Ein Standpunkt von Roland Rottenfußer.
In einem Vortrag erklärt der Künstler und Buchautor Raymond Unger, wie eingebildete Handlungsoptionen in der Klimafrage zu Hypermoralismus führen.
Sich schuldig fühlen — das ist eigentlich eine unangenehme Sache. Man sollte annehmen, dass Menschen versuchen, dieses Gefühl möglichst zu vermeiden. Manchmal hat man jedoch den Eindruck, dass viele Zeitgenossen sich geradezu darum reißen, Schuld zu übernehmen. Ob es die mit Corona-Patienten überfüllte Intensivstation ist, der hilflos auf einer Eisscholle treibende Eisbär, ob es das Leid der ukrainischen Bevölkerung ist oder das der Opfer lange zurückliegender Taten der Nazis — immer bin „ich“ es, der sich dafür verantwortlich zu fühlen hat. Wo ich nicht selbst der Täter war, habe ich die Tat vielleicht zugelassen — oder ich gehöre einem Täterkollektiv an. Speziell innerhalb des Lagers, das sich grün, links oder woke nennt, ist geradezu eine Art Schuldhabsucht festzustellen. Zu tun hat dies auch mit der speziellen seelischen Prägung der Babyboomer-Generation. In unserer Kindheit lernen wir leider eine Menge nutzloser und schädlicher Dinge: sich minderwertig fühlen, übermäßige Identifikation mit Autoritäten oder angemaßte Handlungsoptionen, die wir in Wahrheit gar nicht haben. Mit der jetzt dominierenden Generation wurde ein kollektives psychisches Störungsmuster nun auch politisch zum Problem. Denn natürlich wollen Nachkriegskinder jene Schuldgefühle, die sie ohne wirkliche Notwendigkeit auf sich genommen haben, irgendwann auch wieder loswerden. So werden sie zu Hypermoralisten, zu Chefanklägern ihrer Mitmenschen. In einem öffentlichen Vortrag legte Raymond Unger diese destruktive Psychodynamik bloß. Wer sie versteht, wird künftig nicht mehr so leicht zu manipulieren sein.
„Ganz ehrlich, so’n richtiger Mutmacher bin ich eigentlich nicht“, sagte Raymond Unger aus Anlass seiner Einladung zu einer Vortragsreihe unter dem Titel „Narrative der Mutmacher in Kloster Zinn“ am 1. Oktober 2023. Allerdings ist Unger einer, der die dunklen Flecken der kollektiven Psyche so einleuchtend darstellt, dass allein diese Erkenntnishelle uns Zuhörern das Gefühl gibt, dass die Menschheit noch nicht verloren ist. Unger gehört wahrscheinlich zu den besten Sachbuchautoren der letzten, der dunklen Jahre, und er lief infolge der sich überlagernden Krisen — Flüchtlinge, Corona, Klima … — erst zu seiner vollen Form auf. Immer verstand er es glänzend, Persönlich-Biografisches mit Sachinformationen, Politik mit Psychologie sowie Elementen der Philosophie, der Kulturgeschichte sowie der Wissenschaft zu vermischen. „Nebenbei“ ist Raymond Unger ein erfolgreicher Maler, der in der Berliner Kulturszene auch durch vermischte Events — Ausstellungen mit musikalischen Darbietungen anderer Künstler — von sich reden machte. Damit aktivierte Unger natürlich auch die Diffamierungsmaschinerie politischer Glaubenskrieger gegen sich.
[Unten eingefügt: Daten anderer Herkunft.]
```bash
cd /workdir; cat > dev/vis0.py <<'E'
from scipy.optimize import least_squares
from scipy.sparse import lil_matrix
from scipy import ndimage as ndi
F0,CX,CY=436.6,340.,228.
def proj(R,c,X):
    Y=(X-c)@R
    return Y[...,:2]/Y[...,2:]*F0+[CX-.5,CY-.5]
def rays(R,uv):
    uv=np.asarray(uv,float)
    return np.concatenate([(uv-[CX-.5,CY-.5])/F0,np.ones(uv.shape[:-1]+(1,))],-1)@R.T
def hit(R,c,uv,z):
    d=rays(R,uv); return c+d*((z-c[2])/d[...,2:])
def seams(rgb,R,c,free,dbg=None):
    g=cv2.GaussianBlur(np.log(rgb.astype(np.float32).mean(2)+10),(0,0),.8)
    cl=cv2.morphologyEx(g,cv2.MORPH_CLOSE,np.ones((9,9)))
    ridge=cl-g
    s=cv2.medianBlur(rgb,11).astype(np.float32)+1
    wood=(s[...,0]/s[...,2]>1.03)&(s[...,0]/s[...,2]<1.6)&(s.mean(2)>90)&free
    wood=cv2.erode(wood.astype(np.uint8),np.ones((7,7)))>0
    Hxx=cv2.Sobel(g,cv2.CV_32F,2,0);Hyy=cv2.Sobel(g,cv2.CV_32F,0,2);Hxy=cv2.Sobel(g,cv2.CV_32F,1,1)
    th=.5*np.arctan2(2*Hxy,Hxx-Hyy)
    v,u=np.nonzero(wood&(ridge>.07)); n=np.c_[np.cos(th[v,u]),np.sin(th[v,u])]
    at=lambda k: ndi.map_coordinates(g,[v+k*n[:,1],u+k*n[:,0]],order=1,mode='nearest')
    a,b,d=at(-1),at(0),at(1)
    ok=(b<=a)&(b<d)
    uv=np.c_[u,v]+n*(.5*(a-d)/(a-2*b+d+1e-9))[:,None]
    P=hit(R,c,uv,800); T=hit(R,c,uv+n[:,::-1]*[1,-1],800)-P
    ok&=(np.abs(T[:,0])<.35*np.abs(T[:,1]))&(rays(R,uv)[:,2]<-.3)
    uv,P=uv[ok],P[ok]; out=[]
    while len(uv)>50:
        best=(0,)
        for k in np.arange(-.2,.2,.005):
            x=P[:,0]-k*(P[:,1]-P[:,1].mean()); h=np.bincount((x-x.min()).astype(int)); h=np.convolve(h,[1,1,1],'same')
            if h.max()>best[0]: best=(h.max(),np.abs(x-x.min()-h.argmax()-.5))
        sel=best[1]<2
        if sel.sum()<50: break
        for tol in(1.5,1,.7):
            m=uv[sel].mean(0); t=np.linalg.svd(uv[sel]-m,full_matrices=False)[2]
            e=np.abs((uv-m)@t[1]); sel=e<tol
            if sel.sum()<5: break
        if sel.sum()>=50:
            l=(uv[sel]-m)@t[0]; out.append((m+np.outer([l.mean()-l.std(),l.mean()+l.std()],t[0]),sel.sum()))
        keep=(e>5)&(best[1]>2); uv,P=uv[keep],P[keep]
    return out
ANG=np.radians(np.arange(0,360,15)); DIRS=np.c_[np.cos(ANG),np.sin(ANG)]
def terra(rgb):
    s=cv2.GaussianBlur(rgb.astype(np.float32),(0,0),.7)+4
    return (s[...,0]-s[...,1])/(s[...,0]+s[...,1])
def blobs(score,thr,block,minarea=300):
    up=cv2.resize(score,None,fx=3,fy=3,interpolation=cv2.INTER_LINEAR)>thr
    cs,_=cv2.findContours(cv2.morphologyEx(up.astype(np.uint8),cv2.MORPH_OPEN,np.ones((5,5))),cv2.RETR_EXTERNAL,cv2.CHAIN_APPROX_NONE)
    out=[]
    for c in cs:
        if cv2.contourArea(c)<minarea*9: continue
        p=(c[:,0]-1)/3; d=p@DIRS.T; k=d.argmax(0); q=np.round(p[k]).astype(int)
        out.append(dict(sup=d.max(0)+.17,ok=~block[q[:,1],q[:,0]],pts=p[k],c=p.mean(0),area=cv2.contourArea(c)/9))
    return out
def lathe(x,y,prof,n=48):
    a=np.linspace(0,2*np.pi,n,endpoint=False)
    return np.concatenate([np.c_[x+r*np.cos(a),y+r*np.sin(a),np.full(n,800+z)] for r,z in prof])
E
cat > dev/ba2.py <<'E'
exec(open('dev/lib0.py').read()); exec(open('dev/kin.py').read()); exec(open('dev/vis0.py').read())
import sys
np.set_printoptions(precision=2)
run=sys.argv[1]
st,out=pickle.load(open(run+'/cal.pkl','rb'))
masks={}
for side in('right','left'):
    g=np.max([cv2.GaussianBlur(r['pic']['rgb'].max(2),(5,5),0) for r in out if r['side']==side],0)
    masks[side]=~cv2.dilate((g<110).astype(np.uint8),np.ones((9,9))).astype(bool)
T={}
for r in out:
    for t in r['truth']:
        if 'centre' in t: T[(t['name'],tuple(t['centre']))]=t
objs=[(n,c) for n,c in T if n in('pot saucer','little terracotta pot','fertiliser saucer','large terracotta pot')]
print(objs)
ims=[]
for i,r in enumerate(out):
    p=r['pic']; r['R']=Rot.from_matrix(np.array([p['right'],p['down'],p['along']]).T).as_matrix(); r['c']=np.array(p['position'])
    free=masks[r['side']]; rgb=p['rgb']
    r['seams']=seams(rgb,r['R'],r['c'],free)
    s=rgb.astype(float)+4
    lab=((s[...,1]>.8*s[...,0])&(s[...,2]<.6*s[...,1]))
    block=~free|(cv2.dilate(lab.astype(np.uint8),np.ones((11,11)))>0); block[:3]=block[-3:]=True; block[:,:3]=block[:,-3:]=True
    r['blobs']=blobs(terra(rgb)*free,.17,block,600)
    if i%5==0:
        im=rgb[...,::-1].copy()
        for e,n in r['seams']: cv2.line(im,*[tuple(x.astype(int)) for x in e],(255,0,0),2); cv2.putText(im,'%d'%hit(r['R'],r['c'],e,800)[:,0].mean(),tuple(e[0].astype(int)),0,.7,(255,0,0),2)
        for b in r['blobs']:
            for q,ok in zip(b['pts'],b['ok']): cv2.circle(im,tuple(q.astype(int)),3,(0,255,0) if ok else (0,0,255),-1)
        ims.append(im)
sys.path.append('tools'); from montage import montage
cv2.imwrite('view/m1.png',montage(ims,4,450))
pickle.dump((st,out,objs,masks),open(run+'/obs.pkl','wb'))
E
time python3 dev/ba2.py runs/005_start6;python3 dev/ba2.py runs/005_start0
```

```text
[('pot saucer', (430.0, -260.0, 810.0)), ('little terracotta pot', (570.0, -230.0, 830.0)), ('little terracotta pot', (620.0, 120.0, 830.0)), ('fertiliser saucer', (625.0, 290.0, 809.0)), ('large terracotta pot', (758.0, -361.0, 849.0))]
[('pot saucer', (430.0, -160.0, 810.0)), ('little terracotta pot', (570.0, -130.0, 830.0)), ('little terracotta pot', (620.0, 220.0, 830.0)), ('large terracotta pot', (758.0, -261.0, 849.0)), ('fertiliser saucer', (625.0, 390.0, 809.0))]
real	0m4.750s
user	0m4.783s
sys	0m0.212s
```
Auch bei seinem Auftritt in Kloster Zinn beginnt Raymond Unger mit einem persönlichen Statement. Er sei ein „klassischer Babyboomer“ und hätte daher mit transgenerationalen Kriegstraumata zu kämpfen gehabt. Bald aber kommt der Autor der Sachbücher „Der Verlust der Freiheit“ und „Die Heldenreise des Künstlers“ auf die politische Situation zu sprechen: „Diese Gesellschaft wird aktiv manipuliert und vorsätzlich angegriffen im Sinne des Freiheitsabbaus.“ Dieser Angriff erfolge vorsätzlich. Wichtig sei es dabei aber, den Fokus auf jene zu lenken, die diesen Freiheitsabbau mit sich geschehen lassen, also auf fast alle von uns. Zu fragen sei also: „Wer wird angegriffen? Wie reif ist diese Gesellschaft? Warum funktionieren bestimmte Angstnarrative im Westen so gut und speziell in Deutschland?“ Hierzu zitiert Unter eine Studie der Universität Oxford. Demnach habe Deutschland die Vorgaben der Weltgesundheitsorganisation (WHO) zur Pandemiebekämpfung von allen Staaten, die untersucht wurden, am mustergültigsten erfüllt.